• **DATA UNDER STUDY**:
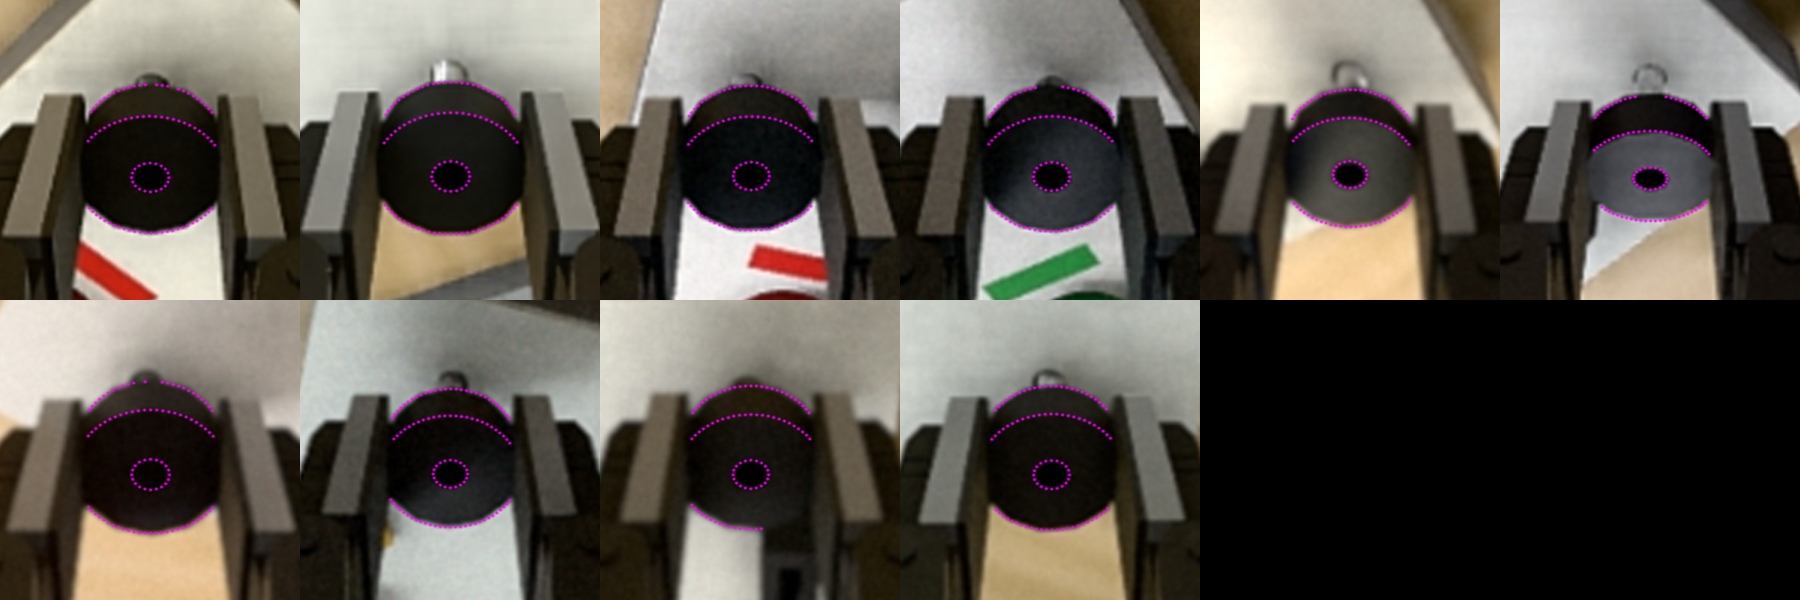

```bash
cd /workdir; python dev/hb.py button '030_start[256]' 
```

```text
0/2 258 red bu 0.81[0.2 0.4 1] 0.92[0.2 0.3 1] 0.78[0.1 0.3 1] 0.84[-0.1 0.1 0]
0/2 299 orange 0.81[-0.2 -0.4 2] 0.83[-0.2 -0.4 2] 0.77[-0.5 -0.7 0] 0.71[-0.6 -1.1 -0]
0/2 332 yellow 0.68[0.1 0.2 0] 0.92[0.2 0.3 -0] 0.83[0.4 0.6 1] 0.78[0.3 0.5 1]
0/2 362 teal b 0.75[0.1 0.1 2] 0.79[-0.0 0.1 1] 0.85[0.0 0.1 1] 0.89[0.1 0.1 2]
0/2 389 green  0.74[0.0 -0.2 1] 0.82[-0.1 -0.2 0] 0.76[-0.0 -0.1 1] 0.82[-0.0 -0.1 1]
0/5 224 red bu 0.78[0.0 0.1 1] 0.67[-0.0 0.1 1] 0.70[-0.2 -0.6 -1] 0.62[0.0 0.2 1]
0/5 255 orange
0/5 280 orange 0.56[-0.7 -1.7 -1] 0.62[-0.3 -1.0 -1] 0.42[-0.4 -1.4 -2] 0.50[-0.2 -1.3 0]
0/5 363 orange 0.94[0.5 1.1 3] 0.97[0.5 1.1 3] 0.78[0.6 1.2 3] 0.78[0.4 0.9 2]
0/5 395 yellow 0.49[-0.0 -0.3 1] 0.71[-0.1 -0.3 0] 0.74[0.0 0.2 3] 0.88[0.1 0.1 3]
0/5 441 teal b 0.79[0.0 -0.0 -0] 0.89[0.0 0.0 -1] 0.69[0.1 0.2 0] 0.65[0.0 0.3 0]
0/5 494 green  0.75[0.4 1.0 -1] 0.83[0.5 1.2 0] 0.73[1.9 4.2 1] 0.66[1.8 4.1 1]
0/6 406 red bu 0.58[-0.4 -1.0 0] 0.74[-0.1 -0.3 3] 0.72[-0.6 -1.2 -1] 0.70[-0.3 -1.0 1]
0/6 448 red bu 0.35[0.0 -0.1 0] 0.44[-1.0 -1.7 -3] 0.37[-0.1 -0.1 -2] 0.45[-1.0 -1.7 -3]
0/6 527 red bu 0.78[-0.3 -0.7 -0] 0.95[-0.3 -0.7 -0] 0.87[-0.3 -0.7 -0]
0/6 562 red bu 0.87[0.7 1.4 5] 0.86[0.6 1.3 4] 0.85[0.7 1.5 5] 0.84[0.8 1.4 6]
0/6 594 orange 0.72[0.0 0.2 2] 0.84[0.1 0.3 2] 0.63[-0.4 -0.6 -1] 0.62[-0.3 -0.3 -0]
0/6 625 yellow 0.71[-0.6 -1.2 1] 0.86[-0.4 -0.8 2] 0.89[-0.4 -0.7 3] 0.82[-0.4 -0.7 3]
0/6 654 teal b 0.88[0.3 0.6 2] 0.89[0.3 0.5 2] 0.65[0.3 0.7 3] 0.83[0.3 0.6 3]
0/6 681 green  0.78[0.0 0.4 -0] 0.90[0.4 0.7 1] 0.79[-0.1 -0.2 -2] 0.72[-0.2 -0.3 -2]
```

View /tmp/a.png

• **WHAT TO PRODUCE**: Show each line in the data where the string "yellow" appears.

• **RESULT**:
0/2 332 yellow 0.68[0.1 0.2 0] 0.92[0.2 0.3 -0] 0.83[0.4 0.6 1] 0.78[0.3 0.5 1]
0/5 395 yellow 0.49[-0.0 -0.3 1] 0.71[-0.1 -0.3 0] 0.74[0.0 0.2 3] 0.88[0.1 0.1 3]
0/6 625 yellow 0.71[-0.6 -1.2 1] 0.86[-0.4 -0.8 2] 0.89[-0.4 -0.7 3] 0.82[-0.4 -0.7 3]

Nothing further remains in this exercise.